Isn’t it also interesting that the Left has no problem with the Twitter corporation itself banning conservatives as “haters” (while they allow ISIS accounts), but private users cannot block other people from seeing their tweets?

Folks, this is really simple. Private property is private property. All of the following is true:

Twitter, as a private company, has the right to grant an account to anyone it chooses. I have a right to talk and write about anything I want without the government locking me up, but I don’t have a right to someone else’s forum. Yes, Twitter can ban me or anyone else.

Your private Twitter account granted to you by the organization is yours (until suspended), and nobody has a constitutional right to see your tweets.

I have the right to run my private business in accordance with my conscience, and you have no right to obtain employment or services from me.

In all of these cases, people are free to make political arguments against the policies and views of individuals and companies. We have the right to real free speech, using any platform we can find, to show Twitter’s hypocrisy as a matter of policy. Others have the right to make fun of Trump for blocking them. Still others have the right to weigh in on the prudence or “morality” of a private entity denying a service. But nobody has a constitutional right to be entitled, as a legal matter, to someone else’s property.

In the past, it took about 15-30 years for liberals to transform their political positions into legal imperatives. Now we have reached a crisis in the legal profession where essentially every Democrat political belief is now instantly enshrined as a constitutional right or mandate.

For example, last week, a unanimous ruling from the Sixth Circuit, which is not even the most liberal panel, wrote transgenderism into civil rights employment discrimination law. The Sixth joined the Seventh and Second Circuits in doing so. No matter how strongly liberals might desire this political outcome, there is no way one can posit that transgenderism is included in the 1964 law. You can’t rewrite the law from the bench. But every single Democrat appointee and even a few GOP judges have done so because they conflate their political desires with legal and constitutional mandates.

Not only are judges warping the Constitution in service of an ideology against the Constitution’s most sacred precepts, they are simultaneously elevating their power to do so.

Judicial review doesn’t mean that courts get to decide on the constitutionality of every law and political act, even when they are properly interpreting the Constitution. They can only grant relief to an individual plaintiff who has a meaningful and tangible injury from the said policy or from the act of another private citizen. Not being able to directly access someone’s Twitter account is not an injury our Founders had in mind when they vested the Supreme Court with the judicial power.

Inane rules of standing have now allowed any political movement to argue their policy preferences in court and have the judge rule on abstract policies while applying them nationwide. Just last week, Judge William Alsup, the same judge who said it’s illegal not to violate immigration law, gave standing to random kids to sue the government over global warming without an individualized, tangible, and proven grievance. What’s next? A debate about UFOs in district court?

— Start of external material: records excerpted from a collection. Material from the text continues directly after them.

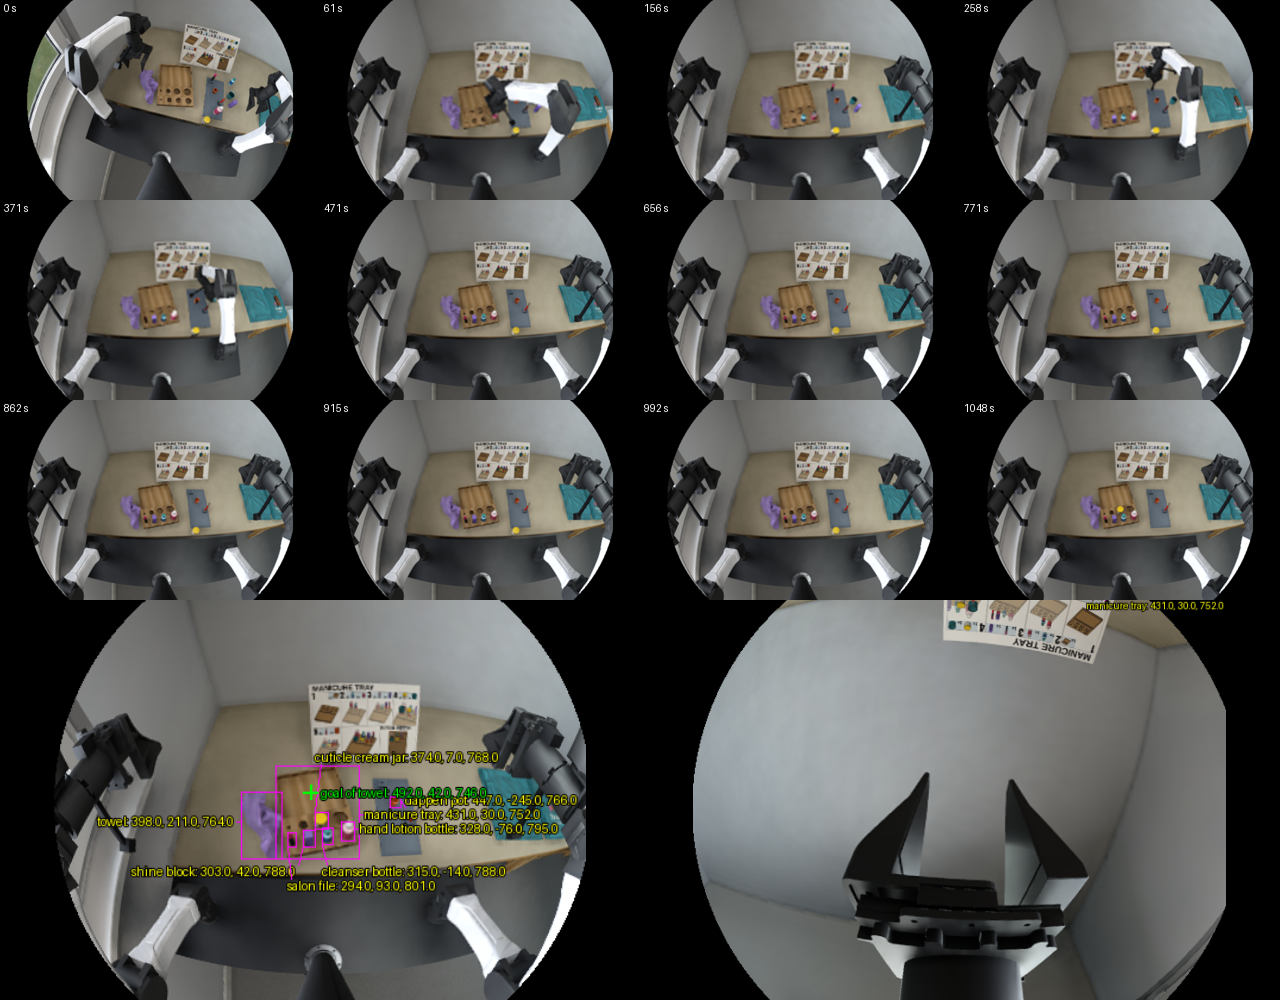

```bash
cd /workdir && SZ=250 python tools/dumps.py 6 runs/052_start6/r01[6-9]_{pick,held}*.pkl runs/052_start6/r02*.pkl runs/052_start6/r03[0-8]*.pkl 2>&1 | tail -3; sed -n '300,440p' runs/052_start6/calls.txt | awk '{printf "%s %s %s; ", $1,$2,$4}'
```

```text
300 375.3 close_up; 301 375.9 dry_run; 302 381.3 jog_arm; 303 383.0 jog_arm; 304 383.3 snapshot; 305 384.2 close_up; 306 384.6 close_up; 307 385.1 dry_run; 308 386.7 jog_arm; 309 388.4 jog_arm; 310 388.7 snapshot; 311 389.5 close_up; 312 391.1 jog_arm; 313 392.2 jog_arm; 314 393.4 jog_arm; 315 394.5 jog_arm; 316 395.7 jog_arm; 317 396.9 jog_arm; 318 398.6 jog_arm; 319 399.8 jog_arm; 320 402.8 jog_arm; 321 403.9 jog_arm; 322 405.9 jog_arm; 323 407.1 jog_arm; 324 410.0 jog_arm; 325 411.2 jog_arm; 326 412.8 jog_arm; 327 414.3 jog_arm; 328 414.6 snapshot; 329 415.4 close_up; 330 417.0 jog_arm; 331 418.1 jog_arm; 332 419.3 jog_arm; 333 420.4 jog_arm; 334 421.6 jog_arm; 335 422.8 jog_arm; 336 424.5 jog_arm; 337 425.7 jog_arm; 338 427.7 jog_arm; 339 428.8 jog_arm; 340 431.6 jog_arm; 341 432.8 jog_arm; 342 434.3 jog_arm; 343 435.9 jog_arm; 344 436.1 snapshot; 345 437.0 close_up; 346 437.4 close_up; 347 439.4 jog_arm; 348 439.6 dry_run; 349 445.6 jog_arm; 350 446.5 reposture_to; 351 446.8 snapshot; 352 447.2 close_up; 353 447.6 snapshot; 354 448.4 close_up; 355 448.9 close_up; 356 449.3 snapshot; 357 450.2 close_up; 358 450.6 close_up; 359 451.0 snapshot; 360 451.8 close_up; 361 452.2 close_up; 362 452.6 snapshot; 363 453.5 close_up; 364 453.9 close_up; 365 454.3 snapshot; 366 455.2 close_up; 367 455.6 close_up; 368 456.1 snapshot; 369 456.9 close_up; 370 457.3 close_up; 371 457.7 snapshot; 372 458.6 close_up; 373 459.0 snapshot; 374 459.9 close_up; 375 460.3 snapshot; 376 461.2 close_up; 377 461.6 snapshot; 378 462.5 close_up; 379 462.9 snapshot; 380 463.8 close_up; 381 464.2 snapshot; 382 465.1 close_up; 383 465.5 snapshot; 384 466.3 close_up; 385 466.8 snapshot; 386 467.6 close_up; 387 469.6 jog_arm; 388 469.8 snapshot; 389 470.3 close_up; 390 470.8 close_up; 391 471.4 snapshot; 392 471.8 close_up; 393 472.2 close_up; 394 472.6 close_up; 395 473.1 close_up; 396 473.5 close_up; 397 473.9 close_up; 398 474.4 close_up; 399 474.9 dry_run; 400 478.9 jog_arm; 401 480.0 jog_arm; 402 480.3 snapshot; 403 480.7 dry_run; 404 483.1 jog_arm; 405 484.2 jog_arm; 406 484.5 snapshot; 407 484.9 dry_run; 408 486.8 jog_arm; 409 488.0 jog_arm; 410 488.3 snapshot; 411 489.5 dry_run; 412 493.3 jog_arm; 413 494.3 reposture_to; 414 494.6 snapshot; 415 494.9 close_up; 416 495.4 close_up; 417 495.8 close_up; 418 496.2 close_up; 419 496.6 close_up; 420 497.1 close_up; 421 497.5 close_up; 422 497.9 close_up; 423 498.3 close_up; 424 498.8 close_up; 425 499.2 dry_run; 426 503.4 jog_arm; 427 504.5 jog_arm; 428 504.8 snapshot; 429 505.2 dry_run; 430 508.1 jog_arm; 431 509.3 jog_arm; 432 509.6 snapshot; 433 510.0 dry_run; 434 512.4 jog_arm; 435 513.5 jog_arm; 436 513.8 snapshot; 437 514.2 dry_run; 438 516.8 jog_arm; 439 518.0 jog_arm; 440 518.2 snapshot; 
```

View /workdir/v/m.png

So far, Congress obsequiously toes the line of every utterance from one of these rogue judges. To his credit, Attorney General Jeff Sessions is directly challenging the notion that a district judge has such power, but the administration is still refusing to take it to the next level.

What’s next?

It’s time for Trump to demand that Congress pass Rep. Dave Brat’s judicial reform bill, which explicitly denies lower courts the power to issue nationwide injunctions on political issues.